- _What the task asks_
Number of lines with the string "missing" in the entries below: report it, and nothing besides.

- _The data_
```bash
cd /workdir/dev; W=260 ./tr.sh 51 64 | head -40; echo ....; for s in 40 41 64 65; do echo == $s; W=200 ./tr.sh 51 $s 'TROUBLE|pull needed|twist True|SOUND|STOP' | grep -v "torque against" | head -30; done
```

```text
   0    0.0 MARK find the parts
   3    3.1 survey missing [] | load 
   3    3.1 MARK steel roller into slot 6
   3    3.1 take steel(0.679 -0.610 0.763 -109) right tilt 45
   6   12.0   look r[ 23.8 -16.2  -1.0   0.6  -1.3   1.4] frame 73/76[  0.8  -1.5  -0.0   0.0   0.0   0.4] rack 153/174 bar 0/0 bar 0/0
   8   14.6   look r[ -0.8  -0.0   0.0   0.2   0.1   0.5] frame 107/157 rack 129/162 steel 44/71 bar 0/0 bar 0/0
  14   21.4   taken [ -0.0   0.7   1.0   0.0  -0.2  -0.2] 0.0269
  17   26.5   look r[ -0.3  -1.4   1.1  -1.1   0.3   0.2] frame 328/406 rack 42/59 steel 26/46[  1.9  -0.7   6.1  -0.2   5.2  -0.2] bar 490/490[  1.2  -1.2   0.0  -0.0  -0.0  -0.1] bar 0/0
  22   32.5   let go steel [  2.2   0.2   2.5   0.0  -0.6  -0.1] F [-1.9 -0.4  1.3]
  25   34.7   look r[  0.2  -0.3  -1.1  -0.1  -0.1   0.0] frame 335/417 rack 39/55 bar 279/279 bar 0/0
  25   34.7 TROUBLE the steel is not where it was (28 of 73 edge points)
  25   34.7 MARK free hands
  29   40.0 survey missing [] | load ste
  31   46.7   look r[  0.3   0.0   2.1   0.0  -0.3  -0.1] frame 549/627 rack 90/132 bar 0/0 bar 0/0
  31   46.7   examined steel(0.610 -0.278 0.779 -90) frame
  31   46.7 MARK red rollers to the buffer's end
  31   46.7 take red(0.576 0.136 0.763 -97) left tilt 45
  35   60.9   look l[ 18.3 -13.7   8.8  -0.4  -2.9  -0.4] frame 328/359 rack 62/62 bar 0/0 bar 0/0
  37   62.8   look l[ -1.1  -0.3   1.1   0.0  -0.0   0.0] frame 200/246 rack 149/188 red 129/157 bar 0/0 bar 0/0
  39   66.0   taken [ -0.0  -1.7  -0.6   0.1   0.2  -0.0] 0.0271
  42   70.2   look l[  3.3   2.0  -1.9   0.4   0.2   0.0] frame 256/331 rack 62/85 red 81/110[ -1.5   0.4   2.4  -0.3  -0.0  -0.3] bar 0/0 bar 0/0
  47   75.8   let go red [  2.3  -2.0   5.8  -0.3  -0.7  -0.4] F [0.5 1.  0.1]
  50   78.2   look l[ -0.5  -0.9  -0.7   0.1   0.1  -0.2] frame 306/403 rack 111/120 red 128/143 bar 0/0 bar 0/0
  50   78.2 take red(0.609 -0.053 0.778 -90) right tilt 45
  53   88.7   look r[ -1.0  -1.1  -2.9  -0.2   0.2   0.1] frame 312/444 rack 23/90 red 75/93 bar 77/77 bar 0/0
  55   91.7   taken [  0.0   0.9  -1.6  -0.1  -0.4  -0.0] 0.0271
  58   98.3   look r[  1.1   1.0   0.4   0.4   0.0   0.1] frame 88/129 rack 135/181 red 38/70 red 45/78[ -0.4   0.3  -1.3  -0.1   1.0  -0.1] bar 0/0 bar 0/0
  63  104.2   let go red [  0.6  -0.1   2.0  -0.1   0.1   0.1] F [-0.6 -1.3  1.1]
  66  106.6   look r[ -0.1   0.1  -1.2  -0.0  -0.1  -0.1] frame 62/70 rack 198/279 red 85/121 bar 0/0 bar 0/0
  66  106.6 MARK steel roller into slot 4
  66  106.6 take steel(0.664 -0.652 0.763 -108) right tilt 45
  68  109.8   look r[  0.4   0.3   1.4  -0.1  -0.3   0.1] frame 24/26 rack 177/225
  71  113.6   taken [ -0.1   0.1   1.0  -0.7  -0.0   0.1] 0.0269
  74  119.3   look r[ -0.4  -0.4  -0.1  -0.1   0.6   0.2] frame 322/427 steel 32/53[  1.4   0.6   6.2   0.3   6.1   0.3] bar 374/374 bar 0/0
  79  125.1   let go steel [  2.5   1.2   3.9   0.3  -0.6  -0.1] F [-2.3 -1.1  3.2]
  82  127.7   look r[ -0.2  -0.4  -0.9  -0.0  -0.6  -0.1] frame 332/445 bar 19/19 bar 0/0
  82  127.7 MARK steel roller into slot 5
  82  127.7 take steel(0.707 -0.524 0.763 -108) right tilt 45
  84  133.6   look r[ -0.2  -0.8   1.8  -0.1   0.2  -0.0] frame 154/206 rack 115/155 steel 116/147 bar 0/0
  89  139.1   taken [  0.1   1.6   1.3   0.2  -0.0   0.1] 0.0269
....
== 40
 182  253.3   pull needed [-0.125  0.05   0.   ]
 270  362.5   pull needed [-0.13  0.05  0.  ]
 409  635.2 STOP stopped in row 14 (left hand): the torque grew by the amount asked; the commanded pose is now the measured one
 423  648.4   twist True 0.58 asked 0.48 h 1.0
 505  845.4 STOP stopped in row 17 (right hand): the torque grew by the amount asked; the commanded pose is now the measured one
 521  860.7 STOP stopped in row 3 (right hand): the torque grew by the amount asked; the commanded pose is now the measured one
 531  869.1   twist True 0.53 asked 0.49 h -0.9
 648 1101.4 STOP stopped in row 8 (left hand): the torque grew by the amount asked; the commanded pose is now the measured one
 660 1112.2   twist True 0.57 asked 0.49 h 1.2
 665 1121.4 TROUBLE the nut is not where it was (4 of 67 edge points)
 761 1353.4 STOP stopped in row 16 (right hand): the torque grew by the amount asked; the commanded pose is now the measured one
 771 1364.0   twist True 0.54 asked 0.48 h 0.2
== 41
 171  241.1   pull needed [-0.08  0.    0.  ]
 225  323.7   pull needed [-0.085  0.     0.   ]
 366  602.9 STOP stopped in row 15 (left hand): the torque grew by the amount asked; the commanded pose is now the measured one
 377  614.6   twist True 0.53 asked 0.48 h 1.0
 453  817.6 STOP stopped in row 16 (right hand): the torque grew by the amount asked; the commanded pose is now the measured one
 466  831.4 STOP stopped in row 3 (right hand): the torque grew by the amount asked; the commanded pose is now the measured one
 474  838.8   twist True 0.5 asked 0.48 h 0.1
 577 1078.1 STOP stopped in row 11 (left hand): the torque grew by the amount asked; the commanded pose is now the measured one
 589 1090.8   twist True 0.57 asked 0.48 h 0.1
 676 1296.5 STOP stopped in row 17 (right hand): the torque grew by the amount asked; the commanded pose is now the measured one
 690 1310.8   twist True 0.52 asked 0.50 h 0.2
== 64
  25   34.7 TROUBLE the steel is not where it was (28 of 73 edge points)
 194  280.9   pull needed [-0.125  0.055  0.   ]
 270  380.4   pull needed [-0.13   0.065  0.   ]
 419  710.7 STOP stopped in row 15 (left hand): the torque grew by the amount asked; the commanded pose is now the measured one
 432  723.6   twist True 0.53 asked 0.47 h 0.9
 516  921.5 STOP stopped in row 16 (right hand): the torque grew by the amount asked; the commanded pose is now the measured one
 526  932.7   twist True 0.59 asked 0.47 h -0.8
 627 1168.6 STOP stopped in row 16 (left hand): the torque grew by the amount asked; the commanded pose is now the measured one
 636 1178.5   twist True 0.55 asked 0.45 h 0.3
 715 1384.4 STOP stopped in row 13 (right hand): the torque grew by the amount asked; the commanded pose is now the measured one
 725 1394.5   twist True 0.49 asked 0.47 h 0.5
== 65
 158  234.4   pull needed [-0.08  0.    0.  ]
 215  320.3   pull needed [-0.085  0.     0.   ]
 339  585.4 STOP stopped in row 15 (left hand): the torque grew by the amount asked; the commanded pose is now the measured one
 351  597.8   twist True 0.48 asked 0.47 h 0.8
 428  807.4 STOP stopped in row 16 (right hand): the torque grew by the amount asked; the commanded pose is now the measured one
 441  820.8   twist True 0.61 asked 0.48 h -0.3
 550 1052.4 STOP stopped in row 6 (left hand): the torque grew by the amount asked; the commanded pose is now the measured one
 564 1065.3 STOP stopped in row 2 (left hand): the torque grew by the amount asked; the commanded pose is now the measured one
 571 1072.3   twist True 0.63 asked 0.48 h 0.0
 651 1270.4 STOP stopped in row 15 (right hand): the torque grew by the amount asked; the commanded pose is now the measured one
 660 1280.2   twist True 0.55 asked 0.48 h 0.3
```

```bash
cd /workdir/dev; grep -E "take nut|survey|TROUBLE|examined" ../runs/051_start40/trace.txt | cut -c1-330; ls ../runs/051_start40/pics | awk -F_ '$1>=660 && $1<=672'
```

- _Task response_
2